Yaşadığı dönemin felsefi bakış açısından tamamen farklı olan ve bu nedenle de kısa süre zarfında felsefe çevrelerinin dikkatini çeken Wilhelm Nietzsche, insan akılcılığını esas alan felsefi düşünceler geliştirmiştir. Tanrı’nın uzun süre öldüğünü iddia eden Nietzsche, insanoğlunun yaşamında dünya denen bu yalnız gezegen kadar tek başına kaldığını söylemiştir.
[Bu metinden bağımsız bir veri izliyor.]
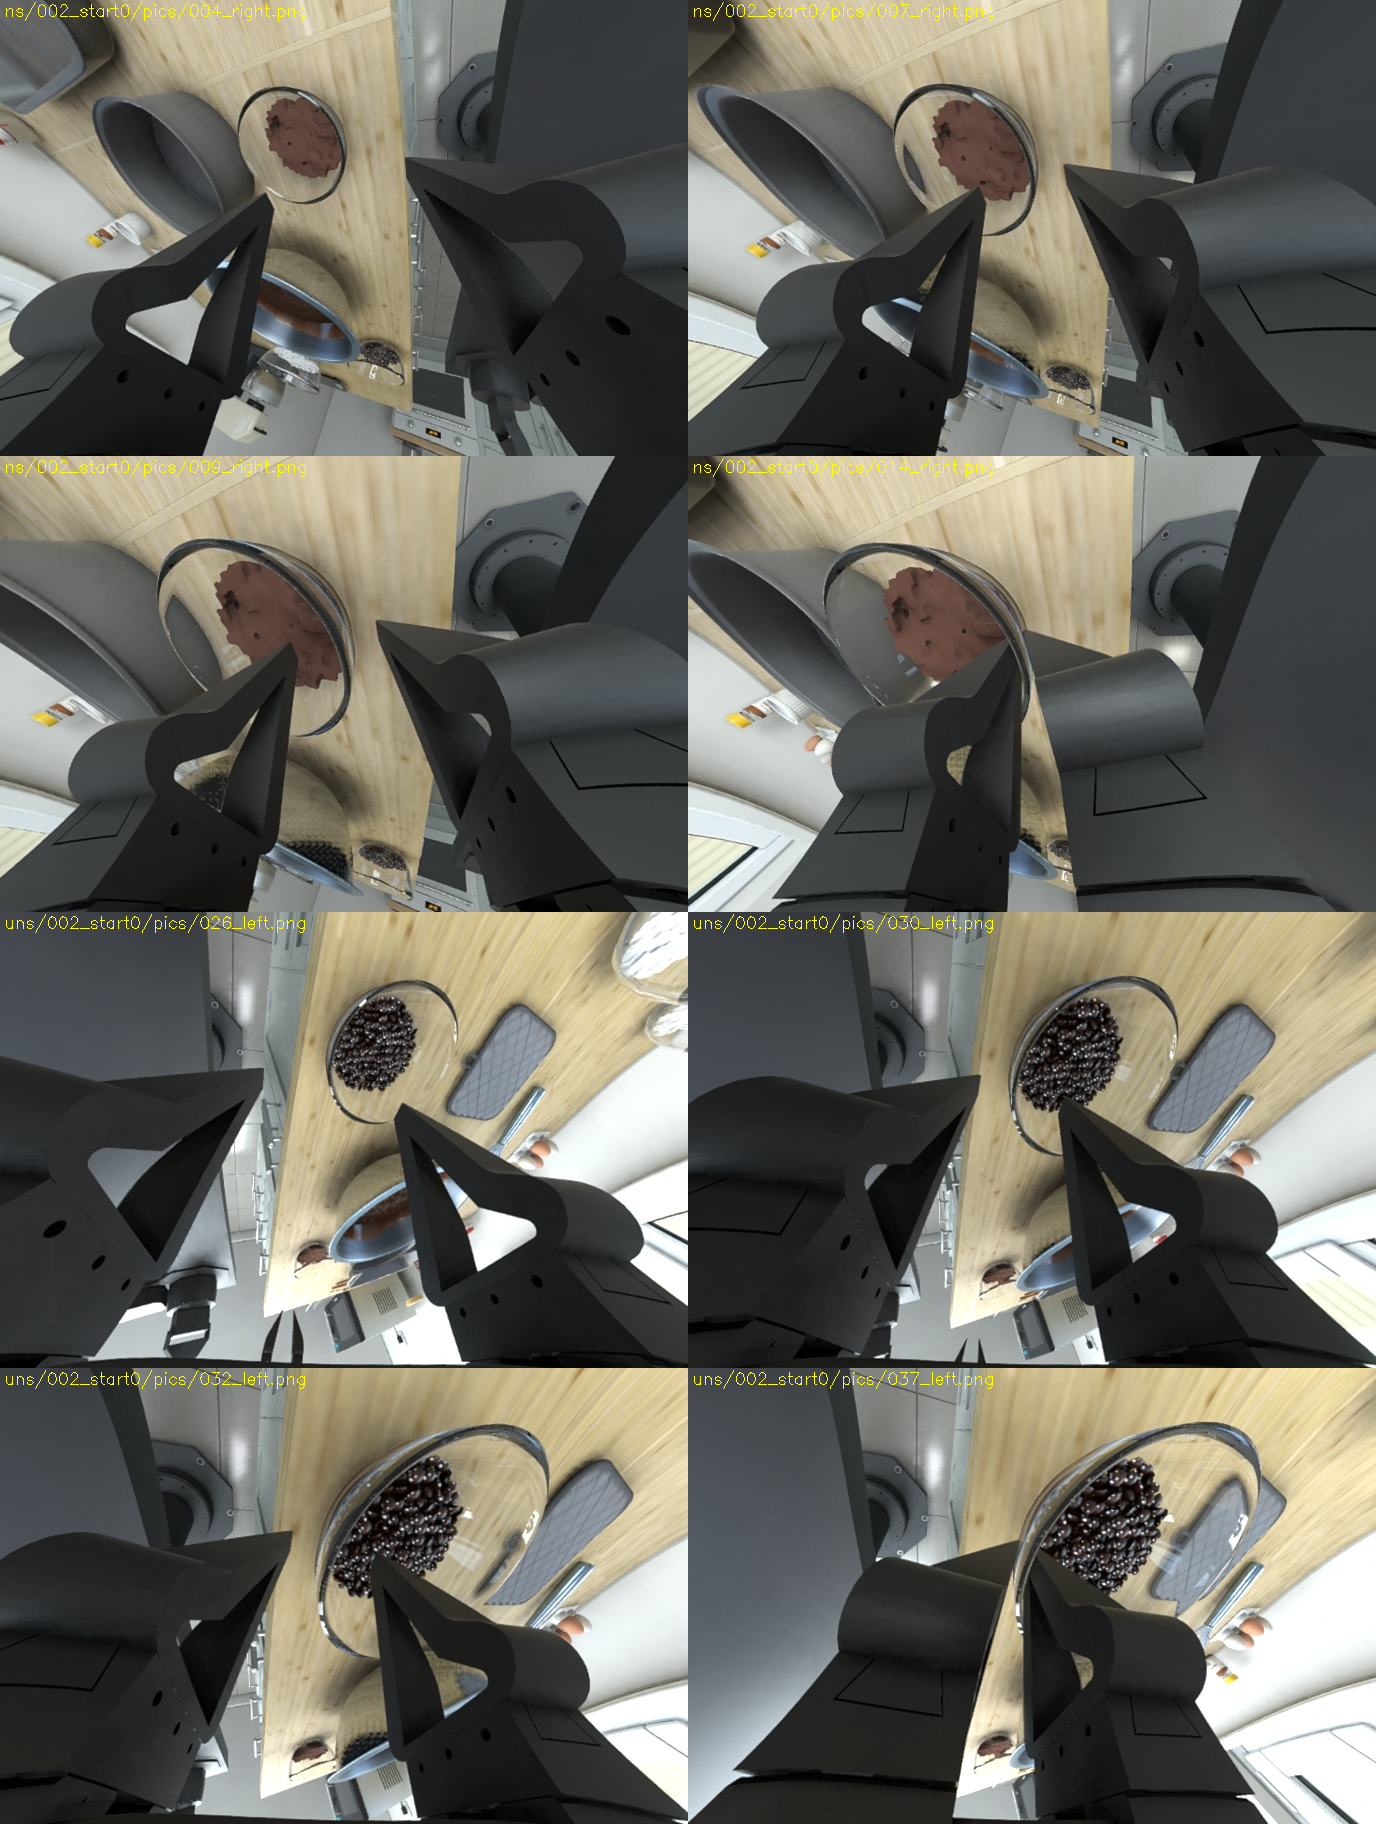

Nietzsche’e göre insanoğlu artık Tanrı’dan bir şeyler istemek ve yüce bir gücün kendilerine vereceği büyük nimetlerin hayalini kurmayı bir kenara bırakmalıdır. Bu nedenle insanların dünya yaşamına odaklanmasını ve Tanrı’dan bekledikleri istekleri bizzat kendilerinin gerçekleştirmeye çalışmasını dile getirmiştir. Bu durumun Nietzsche tarafından “düşünce ile yaşam arasında bağlantı kurma” olarak da ifade edilir.

Bir başka değişle Nietzsche, egemen insanı gerçekliği kendi başına saptayabilen ve güçlü olmaya doğuştan iradesi olan kişi olarak tanımlamaktadır. Nietzsche insanoğlunun asıl amacının yaşamaya devam etmek değil, daha fazla güç elde ederek konumunu yüceltmek olduğunu düşünmüştür.
Din felsefesinden bilimsel görüşe, çağdaş ve popüler kültürden ahlak felsefesine birçok farklı alanda yazılar yazan ve görüşlerini ifade eden Nietzsche, modern felsefede özellikle postmodernizm ve egzistansiyalizm alanlarında etkili olmuştur. Ahlak felsefesinin temel konularından olan “iyi ve kötü” üzerinde de birçok görüş dile getiren Nietzsche, iyinin ve kötünün “neye ya da kime göre” nitelendirildiği soruna da cevap aramıştır. Tüm değerlerin bir “görecelilik esasına göre” ele alınması gerektiğini savunan Nietzsche, günümüzde “psikolog olan ilk filozof” olarak da tanınmaktadır. Analitik felsefe üzerinde farklı alternatif görüşler de dile getiren Wilhelm Nietzsche, 1900 yılında yaşama veda etmiştir.